Поскольку "гражданское общество" - действительное, "неполитическое государство" - противостоит "внешнему", политическому", их взаимоотношения неизбежно носят характер борьбы и "взаимного приспособления". Они должны в конце концов слиться. Но это, по Марксу, может произойти только в демократии, не в республике - подчеркивает Маркс, а именно в демократии, каковая осуществима лишь при условии ликвидации всех и всяких привилегий, то есть при социализме. В классовом же обществе "внешнее государство" никогда не соединяется с действительным общественным интересом, а потому и необходимо их различать.

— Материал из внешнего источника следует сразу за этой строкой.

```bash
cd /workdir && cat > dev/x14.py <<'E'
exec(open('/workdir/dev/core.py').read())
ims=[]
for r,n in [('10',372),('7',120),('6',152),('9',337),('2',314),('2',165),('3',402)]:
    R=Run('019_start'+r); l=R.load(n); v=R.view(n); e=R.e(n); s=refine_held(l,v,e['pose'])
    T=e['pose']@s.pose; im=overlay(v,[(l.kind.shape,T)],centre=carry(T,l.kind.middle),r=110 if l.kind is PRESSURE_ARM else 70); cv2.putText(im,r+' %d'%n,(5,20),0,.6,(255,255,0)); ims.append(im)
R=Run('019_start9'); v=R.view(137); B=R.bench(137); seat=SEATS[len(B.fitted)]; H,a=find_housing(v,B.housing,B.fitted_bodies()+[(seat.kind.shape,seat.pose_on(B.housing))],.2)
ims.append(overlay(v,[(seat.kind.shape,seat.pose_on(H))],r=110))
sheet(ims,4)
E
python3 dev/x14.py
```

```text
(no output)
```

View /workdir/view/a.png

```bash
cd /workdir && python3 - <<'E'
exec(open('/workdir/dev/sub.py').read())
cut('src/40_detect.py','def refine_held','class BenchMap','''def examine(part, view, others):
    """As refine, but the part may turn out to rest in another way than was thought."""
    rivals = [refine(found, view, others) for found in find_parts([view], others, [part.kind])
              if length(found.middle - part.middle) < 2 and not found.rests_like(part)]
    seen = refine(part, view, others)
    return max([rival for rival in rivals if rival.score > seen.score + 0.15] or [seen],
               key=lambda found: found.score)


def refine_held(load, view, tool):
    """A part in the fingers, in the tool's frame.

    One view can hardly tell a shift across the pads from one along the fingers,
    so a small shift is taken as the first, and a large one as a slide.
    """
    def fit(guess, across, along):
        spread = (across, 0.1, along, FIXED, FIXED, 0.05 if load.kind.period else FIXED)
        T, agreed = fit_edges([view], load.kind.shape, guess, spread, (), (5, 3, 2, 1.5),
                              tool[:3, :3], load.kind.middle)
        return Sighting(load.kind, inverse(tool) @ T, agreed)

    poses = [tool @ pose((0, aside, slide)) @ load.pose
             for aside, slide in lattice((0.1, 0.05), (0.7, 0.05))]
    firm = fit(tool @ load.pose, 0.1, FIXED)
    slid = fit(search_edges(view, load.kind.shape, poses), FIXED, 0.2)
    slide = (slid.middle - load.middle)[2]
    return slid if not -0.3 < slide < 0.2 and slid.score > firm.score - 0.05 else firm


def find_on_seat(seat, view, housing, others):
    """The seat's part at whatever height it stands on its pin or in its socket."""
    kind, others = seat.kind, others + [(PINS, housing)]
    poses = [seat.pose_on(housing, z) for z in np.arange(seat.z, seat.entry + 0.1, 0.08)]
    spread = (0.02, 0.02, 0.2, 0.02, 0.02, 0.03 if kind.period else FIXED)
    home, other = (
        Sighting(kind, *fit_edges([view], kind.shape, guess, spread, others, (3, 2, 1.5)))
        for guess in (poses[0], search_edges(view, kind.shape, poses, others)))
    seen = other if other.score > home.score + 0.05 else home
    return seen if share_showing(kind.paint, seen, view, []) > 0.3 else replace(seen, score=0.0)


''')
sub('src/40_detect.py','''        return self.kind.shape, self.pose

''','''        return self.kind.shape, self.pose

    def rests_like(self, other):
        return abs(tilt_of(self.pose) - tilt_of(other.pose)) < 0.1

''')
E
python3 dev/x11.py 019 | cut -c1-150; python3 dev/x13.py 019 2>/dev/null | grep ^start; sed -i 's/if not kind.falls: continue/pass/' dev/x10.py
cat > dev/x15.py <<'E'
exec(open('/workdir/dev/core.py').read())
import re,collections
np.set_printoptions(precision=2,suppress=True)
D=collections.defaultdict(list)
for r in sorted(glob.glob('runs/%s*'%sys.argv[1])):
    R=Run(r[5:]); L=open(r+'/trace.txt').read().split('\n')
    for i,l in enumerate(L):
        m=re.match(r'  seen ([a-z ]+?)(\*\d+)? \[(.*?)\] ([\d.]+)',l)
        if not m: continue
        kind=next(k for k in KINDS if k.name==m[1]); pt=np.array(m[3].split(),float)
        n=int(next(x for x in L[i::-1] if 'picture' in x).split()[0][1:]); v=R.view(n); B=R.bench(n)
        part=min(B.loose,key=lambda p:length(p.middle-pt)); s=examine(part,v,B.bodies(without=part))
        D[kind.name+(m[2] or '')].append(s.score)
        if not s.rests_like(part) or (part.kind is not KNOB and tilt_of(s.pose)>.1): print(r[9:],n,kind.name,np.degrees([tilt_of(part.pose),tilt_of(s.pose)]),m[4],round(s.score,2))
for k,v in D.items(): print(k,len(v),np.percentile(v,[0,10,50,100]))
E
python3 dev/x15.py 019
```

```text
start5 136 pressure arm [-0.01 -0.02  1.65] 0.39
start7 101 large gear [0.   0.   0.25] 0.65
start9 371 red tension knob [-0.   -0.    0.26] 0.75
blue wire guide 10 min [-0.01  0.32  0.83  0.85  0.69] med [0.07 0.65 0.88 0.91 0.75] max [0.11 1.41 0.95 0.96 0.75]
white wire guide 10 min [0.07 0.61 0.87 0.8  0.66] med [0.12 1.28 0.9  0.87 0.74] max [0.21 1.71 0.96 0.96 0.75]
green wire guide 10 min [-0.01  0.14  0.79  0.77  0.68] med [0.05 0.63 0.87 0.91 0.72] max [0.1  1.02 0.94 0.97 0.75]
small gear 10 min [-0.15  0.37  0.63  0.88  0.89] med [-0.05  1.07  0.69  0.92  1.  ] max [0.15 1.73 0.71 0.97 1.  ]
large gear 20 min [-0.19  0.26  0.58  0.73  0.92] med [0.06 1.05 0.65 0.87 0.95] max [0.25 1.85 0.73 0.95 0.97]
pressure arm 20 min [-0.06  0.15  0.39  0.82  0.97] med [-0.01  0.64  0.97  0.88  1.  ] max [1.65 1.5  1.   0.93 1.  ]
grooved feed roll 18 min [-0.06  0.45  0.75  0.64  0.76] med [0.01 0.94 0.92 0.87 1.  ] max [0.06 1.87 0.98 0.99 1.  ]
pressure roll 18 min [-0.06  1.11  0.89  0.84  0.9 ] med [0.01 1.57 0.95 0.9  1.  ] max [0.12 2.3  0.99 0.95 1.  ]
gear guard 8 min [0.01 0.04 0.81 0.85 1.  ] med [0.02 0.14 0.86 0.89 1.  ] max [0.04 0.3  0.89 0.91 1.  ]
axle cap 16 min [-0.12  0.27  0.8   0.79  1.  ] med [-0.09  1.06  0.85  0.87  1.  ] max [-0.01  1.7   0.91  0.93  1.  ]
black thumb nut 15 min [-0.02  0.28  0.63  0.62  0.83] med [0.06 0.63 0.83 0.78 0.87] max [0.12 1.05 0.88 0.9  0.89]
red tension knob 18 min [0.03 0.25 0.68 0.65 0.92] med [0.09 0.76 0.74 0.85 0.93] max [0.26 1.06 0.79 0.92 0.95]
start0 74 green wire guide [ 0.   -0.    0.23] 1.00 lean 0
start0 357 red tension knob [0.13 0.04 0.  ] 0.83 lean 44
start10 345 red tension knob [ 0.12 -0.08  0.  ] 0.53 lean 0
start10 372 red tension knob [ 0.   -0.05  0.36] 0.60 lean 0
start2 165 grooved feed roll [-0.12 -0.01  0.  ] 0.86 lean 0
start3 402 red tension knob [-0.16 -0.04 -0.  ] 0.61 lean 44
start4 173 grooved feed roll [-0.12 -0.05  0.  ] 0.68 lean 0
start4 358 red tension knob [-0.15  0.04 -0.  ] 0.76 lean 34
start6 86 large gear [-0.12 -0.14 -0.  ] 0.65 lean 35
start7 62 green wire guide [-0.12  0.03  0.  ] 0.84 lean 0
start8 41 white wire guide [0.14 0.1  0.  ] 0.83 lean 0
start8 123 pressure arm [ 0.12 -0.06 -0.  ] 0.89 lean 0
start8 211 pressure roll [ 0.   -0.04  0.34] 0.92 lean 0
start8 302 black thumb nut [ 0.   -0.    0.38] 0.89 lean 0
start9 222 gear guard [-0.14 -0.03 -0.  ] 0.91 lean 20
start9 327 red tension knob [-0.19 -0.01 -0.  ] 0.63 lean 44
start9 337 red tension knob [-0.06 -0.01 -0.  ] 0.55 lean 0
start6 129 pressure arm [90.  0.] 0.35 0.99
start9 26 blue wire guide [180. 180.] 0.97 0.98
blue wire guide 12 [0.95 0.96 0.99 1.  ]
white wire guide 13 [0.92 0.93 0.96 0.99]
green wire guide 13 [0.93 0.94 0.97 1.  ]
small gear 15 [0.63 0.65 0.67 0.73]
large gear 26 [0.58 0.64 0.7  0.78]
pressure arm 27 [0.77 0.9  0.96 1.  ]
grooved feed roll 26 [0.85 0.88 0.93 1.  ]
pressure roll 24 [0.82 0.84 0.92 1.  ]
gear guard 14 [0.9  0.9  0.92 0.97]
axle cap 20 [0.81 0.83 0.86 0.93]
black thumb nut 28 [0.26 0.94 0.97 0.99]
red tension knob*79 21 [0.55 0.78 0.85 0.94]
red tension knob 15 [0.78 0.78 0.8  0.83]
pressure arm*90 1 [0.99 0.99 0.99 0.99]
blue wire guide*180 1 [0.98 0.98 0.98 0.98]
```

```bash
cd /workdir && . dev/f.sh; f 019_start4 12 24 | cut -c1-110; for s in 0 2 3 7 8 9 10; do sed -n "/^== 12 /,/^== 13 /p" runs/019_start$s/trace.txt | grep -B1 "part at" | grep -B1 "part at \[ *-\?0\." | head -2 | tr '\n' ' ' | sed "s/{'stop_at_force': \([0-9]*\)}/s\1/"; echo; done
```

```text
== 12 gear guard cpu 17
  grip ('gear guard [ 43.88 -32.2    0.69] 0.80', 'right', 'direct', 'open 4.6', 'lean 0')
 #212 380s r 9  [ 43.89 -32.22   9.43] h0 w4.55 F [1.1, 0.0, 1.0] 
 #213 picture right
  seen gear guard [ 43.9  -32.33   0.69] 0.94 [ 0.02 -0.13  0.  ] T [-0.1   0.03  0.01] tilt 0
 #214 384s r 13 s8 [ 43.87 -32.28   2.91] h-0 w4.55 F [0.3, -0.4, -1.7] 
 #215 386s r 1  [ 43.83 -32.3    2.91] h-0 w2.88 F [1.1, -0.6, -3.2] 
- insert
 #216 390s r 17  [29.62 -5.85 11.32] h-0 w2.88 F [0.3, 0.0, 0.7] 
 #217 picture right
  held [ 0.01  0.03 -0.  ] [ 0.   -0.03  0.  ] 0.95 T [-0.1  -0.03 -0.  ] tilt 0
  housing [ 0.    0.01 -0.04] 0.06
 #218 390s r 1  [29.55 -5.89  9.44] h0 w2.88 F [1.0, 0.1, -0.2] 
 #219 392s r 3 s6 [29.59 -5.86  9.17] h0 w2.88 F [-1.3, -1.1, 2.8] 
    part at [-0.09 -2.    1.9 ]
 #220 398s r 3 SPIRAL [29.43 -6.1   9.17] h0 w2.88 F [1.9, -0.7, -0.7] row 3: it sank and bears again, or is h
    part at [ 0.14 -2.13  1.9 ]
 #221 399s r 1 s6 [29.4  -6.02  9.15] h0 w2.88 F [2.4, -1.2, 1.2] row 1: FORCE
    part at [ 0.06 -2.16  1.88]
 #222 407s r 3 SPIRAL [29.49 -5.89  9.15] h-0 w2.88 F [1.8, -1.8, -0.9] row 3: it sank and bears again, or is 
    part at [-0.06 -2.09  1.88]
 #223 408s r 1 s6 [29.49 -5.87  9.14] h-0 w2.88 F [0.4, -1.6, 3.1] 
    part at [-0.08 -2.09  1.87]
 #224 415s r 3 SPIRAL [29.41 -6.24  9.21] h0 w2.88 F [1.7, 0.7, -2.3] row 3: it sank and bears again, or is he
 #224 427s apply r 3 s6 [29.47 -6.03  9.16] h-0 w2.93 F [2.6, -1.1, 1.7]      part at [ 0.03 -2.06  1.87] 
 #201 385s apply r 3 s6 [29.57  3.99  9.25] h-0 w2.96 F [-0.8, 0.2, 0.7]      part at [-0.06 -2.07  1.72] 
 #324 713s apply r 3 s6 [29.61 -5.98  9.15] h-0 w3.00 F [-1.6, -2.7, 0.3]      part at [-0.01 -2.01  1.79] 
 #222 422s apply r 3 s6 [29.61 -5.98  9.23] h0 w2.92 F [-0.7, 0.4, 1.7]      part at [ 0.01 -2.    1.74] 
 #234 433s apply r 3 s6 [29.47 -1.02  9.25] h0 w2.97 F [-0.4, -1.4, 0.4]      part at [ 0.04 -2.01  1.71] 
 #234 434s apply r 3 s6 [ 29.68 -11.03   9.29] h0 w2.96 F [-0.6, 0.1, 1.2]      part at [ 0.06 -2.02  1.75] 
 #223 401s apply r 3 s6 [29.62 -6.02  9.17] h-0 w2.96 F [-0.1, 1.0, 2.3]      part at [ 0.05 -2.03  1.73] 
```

В работе "Гражданская война во Франции" (1871 г.) Маркс оценивает и конкретный путь преодоления отчужденности власти от общества. "Единство нации, - спорит он с буржуазными хулителями Коммуны, - подлежало не уничтожению, а, напротив, организации посредством коммунального устройства. Единство нации должно было стать действительностью посредством уничтожения той государственной власти, которая выдавала себя за воплощение этого единства, но хотела быть независимой от нации, над нею стоящей. На деле эта государственная власть была лишь паразитическим наростом на теле нации. Задача состояла в том, чтобы отсечь чисто угнетательские органы старой правительственной власти, ее же правомерные функции отнять у такой власти, которая претендует на то, чтобы стоять над обществом, и передать ответственным слугам общества" (Маркс К. и Энгельс Ф. Соч., т. 17, с. 344). Позднее Ленин в знаменитой "синей тетради" ("Государство и революция") задержится на этих соображениях Маркса как на исключительно важных и конструктивных (Ленин В. И. ПСС, т. 33, с. 51-54). Работа 1843 года тогда еще не была известна, и можно лишь удивляться, насколько точно Ленин чувствовал Маркса, защищая его мысль от искажений со стороны немецких социал-демократов, видевших лишь федеративность в качестве альтернативы централизации и не улавливавших разницы между единством реальным и мнимым.
Известен довольно циничный афоризм Николая I: "Русские дворяне служат государству, а немецкие - нам". Император в данном случае сам указал на пропасть, отделяющую государство - Отечество от того, что чаще всего кажется воплощением его. С такого рода дуализмом понятия государства необходимо считаться при рассмотрении конкретных исторических событий, в частности, обращаясь к эпохе возникновения государства и народности. Всегда есть опасность пороки внешней власти возложить на народ, а сами эти пороки оправдывать высшими целями, понимание которых недоступно простым смертным.
Поскольку в классово-антагонистическом обществе постоянно идет "взаимное приспособление" действительного и мнимого государства, форм приспособления может быть бесчисленное множество. Государственный аппарат, как правило, является политической организацией господствующего класса, его орудием. Однако полностью отождествить их нельзя. Власть всегда в той или иной степени и независима. Она может опираться и на более широкие социальные слои, и даже оторваться от породившего ее класса. К тому же и самые реакционные режимы способны выполнять в чем-то конструктивную роль, поддерживая, скажем, порядок на улицах, борясь с разбоями и т. п. Оценить истинное значение внешней власти давнего прошлого нелегко и потому, что правители, оторвавшиеся от народа, чаще и шире прибегали к социальной демагогии, нежели должностные лица, непосредственно выдвинутые обществом и подотчетные ему.
Происхождению государства посвящено специальное исследование Энгельса "Происхождение семьи, частной собственности и государства". Работа как бы завершала многолетнюю полемику с идеалистическими и идеализированными представлениями о государстве. Особое внимание при этом уделялось критике взгляда на государственный аппарат классового общества как на надклассовый инструмент, создающий гармонию в обществе. Поэтому в выводах заострена мысль о том, что "государство никоим образом не представляет собой силы, извне навязанной обществу" (Маркс К. и Энгельс Ф. Соч., т. 21, с. 169). Этот вывод также направлен в первую очередь против гегелевского понимания роли государства как воплощения "нравственной идеи" и "разума". Но мысль эта в нашей литературе иногда понимается упрощенно, будто государства вообще не могут возникать в результате завоеваний, а разницы между "реальным" и "мнимым" государством вроде бы и не существует вовсе. Именно таким путем некоторые авторы надеялись "закрыть" спор норманистов и антинорманистов.